Rev. Ken Kovacs preaches to the congregation at Catonsville Presbyterian Church

Sermons

The Way of Compassion

February 28, 2021

Second Sunday in Lent/ 28th February 2021

 

What does love look like? That’s our question as a congregation for the season of Lent. There are many ways to answer this question, of course. This week’s answer requires guts and I pray that we have the stomach for it. This week we turn to compassion so that compassion might turn in us.

There are many places in scripture we could turn to for guidance here. I chose, perhaps, an unlikely combination of texts from Psalm 103 and Paul’s letter to Philippi, as well as other verses, as we shall see. Compassion is a constant thread woven into the fabric of our life in God.  And, yet it sometimes feels to be in short supply these days or maybe you’re experiencing compassion fatigue given what the past year has been like. This might have to do with the fact that compassion is difficult, it requires something of us, something from us, something we might not be willing to give. Compassion asks and requires much of us, but it’s also a work that we cannot do, a way we cannot walk on our own.
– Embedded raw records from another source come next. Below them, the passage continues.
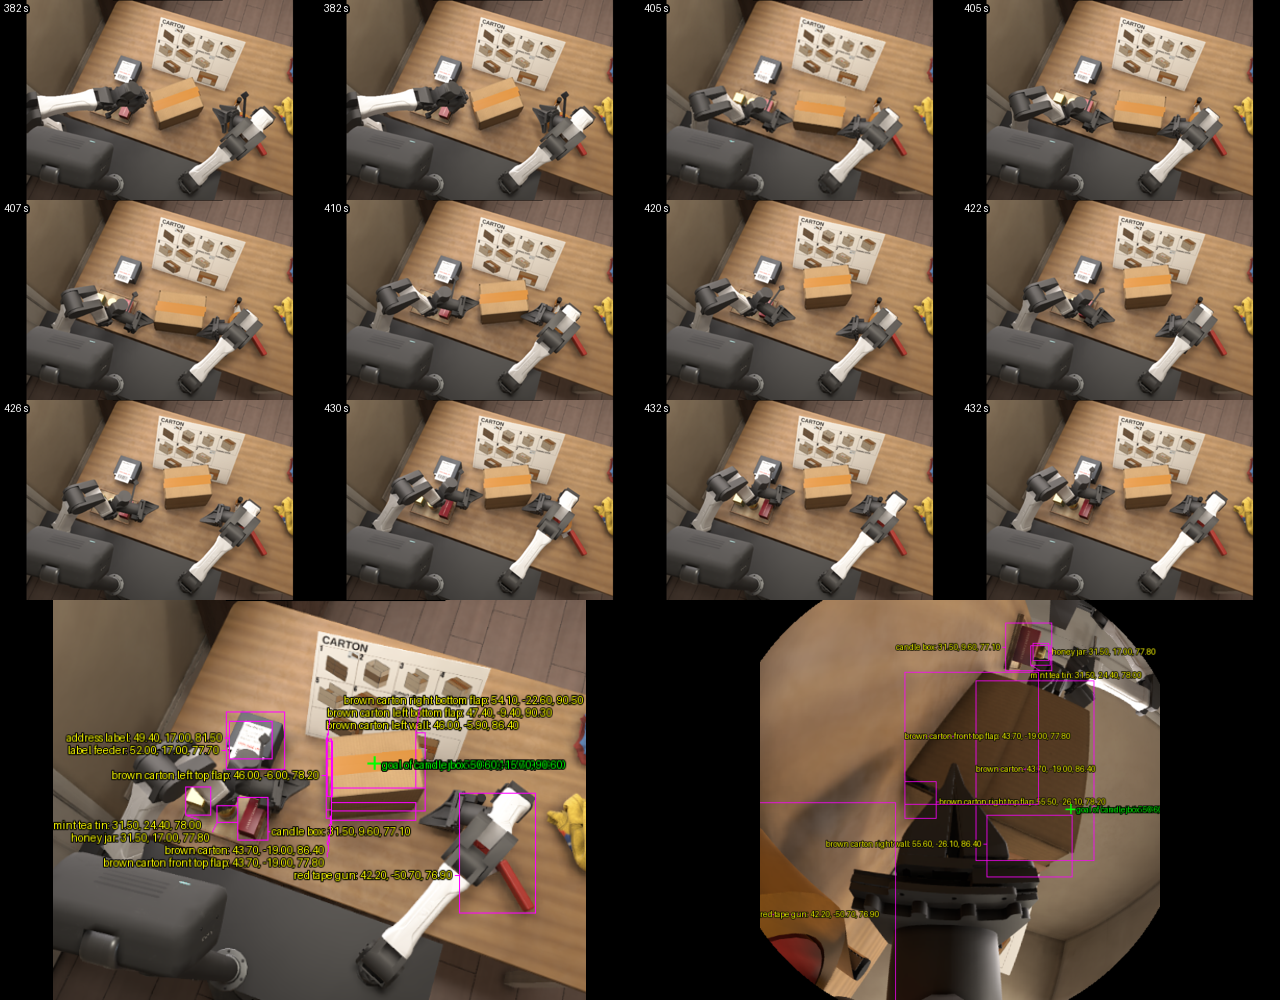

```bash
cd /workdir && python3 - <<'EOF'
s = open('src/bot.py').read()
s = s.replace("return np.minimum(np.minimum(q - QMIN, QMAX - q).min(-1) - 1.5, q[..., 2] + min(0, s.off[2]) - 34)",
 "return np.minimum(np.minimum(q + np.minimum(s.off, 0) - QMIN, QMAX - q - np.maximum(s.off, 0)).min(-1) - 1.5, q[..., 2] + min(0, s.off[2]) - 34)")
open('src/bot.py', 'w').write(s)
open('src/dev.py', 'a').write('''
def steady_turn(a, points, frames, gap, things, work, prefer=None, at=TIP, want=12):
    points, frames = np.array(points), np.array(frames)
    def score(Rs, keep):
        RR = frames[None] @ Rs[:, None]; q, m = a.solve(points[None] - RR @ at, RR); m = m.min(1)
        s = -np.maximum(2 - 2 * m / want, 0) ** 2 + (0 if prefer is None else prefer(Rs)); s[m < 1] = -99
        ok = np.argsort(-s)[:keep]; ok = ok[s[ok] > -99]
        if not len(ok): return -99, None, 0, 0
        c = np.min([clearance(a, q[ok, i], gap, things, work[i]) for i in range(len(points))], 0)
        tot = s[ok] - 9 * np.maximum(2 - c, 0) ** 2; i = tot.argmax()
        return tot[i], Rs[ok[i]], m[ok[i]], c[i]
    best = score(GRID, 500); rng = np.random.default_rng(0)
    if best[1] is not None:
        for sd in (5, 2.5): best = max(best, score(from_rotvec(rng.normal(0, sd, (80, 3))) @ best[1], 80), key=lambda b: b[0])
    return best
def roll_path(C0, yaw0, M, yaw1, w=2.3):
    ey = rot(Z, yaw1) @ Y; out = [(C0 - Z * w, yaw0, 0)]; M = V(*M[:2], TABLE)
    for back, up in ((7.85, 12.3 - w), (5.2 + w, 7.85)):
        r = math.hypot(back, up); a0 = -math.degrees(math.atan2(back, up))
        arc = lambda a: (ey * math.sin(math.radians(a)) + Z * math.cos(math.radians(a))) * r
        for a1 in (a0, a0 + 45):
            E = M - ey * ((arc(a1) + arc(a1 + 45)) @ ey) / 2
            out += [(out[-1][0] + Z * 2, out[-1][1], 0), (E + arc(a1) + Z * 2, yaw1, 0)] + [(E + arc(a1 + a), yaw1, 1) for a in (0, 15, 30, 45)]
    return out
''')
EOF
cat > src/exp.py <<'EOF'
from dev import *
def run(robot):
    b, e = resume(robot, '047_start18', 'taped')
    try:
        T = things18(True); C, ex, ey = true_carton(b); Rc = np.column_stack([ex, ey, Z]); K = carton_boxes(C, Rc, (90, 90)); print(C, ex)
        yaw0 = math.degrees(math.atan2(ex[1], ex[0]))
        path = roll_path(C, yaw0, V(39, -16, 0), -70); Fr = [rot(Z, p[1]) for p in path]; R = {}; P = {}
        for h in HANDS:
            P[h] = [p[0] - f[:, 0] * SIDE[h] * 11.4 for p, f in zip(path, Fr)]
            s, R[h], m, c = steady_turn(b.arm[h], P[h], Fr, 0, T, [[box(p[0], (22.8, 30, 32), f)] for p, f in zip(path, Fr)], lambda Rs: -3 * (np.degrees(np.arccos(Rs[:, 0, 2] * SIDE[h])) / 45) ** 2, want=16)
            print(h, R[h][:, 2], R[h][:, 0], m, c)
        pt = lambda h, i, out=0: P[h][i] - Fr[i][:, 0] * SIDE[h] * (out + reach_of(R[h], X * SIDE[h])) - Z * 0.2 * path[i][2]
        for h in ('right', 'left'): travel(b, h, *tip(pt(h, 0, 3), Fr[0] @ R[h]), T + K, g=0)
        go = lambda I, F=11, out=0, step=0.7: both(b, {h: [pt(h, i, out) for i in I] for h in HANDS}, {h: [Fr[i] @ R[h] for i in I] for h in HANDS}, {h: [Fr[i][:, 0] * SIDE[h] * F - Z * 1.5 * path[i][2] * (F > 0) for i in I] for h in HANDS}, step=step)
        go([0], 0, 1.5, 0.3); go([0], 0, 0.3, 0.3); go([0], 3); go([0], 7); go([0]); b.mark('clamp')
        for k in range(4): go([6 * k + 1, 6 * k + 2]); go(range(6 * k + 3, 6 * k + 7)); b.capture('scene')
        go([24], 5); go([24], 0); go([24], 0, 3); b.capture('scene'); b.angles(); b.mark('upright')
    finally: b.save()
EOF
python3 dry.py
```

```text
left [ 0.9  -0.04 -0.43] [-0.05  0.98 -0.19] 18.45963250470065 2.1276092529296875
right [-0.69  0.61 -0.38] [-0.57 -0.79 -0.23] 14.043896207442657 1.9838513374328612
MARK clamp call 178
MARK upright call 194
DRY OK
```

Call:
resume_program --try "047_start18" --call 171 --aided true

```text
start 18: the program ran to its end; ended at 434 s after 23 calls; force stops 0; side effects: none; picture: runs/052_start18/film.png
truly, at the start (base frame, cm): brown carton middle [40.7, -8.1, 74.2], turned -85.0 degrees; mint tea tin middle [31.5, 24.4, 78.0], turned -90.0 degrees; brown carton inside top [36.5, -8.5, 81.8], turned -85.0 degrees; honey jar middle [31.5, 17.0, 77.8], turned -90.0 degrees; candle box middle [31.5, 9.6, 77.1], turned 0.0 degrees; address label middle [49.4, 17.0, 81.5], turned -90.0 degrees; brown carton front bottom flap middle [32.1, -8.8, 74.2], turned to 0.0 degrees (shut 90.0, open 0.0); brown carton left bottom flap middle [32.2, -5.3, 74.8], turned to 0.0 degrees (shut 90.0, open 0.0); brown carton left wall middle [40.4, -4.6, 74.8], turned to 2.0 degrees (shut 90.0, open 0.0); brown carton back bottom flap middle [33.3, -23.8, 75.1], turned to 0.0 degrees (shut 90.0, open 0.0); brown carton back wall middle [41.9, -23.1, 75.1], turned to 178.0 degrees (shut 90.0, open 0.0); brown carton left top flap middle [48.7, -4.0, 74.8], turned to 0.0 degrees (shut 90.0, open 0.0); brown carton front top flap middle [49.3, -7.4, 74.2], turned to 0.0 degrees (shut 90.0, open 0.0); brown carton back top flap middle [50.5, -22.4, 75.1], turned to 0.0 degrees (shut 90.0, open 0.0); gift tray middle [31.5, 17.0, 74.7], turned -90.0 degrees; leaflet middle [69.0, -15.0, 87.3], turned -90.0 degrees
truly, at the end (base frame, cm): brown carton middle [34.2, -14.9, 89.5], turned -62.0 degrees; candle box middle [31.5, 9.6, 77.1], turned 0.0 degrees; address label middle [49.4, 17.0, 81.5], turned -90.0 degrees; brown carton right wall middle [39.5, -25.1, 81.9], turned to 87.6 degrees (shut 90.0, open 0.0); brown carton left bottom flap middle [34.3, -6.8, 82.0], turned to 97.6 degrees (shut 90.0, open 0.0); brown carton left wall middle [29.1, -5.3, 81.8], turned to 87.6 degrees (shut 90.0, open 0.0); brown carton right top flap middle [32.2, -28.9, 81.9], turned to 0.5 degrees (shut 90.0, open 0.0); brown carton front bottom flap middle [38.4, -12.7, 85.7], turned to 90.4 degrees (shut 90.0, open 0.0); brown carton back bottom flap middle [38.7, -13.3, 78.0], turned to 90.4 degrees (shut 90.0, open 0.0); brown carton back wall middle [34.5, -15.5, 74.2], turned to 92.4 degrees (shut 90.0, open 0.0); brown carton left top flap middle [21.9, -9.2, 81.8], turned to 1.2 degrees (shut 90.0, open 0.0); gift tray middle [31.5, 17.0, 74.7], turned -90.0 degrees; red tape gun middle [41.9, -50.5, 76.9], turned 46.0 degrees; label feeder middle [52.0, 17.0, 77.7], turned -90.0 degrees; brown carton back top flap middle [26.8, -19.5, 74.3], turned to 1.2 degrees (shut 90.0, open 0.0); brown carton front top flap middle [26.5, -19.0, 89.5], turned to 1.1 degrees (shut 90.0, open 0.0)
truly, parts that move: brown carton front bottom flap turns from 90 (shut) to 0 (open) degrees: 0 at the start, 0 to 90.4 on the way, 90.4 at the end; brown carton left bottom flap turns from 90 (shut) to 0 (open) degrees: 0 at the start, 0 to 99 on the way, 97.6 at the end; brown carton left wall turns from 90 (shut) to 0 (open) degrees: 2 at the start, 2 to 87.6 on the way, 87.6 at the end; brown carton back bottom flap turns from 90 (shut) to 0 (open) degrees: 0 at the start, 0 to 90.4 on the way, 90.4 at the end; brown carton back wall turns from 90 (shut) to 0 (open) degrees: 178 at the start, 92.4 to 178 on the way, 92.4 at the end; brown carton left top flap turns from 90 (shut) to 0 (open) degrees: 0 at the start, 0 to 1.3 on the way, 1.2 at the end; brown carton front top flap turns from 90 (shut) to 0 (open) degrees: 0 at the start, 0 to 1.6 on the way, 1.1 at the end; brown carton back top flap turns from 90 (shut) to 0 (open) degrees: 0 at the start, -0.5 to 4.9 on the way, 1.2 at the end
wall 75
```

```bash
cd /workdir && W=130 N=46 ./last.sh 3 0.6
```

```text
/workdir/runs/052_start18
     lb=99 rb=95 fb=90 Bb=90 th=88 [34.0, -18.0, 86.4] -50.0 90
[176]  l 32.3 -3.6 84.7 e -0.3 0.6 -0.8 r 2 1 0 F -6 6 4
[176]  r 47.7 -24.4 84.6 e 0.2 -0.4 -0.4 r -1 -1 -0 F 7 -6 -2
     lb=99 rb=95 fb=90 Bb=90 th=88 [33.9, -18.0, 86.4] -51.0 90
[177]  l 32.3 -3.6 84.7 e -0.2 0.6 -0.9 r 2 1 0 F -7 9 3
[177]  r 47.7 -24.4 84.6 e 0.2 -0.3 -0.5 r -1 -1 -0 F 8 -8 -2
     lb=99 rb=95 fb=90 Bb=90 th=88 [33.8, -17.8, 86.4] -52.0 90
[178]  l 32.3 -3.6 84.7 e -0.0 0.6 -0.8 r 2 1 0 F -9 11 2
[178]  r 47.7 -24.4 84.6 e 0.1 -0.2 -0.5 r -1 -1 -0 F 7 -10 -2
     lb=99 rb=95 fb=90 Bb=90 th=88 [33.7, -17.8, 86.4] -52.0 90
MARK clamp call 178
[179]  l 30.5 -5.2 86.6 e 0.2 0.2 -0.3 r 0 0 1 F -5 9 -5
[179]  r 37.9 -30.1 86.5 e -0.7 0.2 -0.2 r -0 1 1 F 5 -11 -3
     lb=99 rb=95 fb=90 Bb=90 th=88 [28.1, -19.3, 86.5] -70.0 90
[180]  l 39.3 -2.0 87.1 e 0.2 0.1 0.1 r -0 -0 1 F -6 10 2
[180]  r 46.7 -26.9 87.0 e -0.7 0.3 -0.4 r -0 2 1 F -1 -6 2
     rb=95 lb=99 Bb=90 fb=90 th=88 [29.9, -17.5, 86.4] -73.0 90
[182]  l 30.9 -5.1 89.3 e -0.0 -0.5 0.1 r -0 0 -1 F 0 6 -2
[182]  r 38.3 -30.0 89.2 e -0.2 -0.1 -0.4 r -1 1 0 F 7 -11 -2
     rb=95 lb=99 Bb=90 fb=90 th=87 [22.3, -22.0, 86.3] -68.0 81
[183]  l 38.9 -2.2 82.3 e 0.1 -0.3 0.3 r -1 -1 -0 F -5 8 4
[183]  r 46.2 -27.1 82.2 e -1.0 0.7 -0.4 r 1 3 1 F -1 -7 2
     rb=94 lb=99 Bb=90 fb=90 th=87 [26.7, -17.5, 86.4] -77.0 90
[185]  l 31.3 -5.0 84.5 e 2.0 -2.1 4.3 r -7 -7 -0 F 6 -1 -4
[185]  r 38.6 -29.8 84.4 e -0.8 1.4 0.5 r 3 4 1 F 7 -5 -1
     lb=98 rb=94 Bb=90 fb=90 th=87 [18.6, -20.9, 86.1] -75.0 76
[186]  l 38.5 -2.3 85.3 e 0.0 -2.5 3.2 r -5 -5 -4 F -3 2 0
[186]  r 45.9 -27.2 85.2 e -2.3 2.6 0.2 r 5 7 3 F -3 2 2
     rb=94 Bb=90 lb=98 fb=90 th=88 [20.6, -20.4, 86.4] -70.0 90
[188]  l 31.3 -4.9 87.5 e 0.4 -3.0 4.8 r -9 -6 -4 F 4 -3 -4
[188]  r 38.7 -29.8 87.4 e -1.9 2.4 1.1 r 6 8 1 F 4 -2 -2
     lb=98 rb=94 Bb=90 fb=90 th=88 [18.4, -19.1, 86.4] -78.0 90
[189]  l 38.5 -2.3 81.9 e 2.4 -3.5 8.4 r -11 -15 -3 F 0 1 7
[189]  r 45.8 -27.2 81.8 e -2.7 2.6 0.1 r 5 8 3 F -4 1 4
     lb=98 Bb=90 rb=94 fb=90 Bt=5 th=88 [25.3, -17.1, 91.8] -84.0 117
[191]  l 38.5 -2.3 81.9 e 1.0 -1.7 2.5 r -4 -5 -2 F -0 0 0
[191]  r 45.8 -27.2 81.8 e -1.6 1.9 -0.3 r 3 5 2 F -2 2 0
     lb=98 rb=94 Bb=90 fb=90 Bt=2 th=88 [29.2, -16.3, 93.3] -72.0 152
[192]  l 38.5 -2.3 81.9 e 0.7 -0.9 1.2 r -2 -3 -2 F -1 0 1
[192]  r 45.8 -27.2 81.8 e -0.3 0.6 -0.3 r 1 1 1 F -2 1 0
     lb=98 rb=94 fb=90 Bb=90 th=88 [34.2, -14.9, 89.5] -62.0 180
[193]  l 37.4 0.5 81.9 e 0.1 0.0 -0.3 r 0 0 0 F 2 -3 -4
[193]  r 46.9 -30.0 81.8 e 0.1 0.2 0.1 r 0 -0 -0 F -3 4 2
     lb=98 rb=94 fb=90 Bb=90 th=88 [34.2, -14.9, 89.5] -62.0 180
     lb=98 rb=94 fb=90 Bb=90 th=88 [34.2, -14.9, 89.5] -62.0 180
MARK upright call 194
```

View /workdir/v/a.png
The church in Philippi had a special place in Paul’s heart. “I thank my God every time I remember you,” he wrote, “constantly praying with joy in every one of my prayers for all of you” (Phil. 1:3). Still, it was a community struggling with conflict and disunity. Appealing to their better angels he affirms their ability to offer encouragement, consoling with love, sharing in the communion of the Spirit, offering compassion and sympathy, expressing a way of living by being of the same mind, having the same love.  By “same mind” Paul does not mean “sameness” or uniformity of mind or thought, but a similar attitude or orientation that guides their way through the world. “Let each of you look not to your own interests, but to the interests of others. Let the same mind”—or attitude or orientation—“be in you that was in Christ Jesus…” (Phil. 2:4-5). This mind or manner or way of Christ involved moving from his place of privilege with and in God out into the life of the other, entering deep into human life in service to the will of God, in service to the love of God, in service to God’s love for humanity. Pay attention, therefore, to that movement, that pattern, that way, that paradigm because it’s at work all through scripture and it’s at work within us too. The way of compassion flows from someplace deep within God and can flow from deep within us and can orient the shape of our lives.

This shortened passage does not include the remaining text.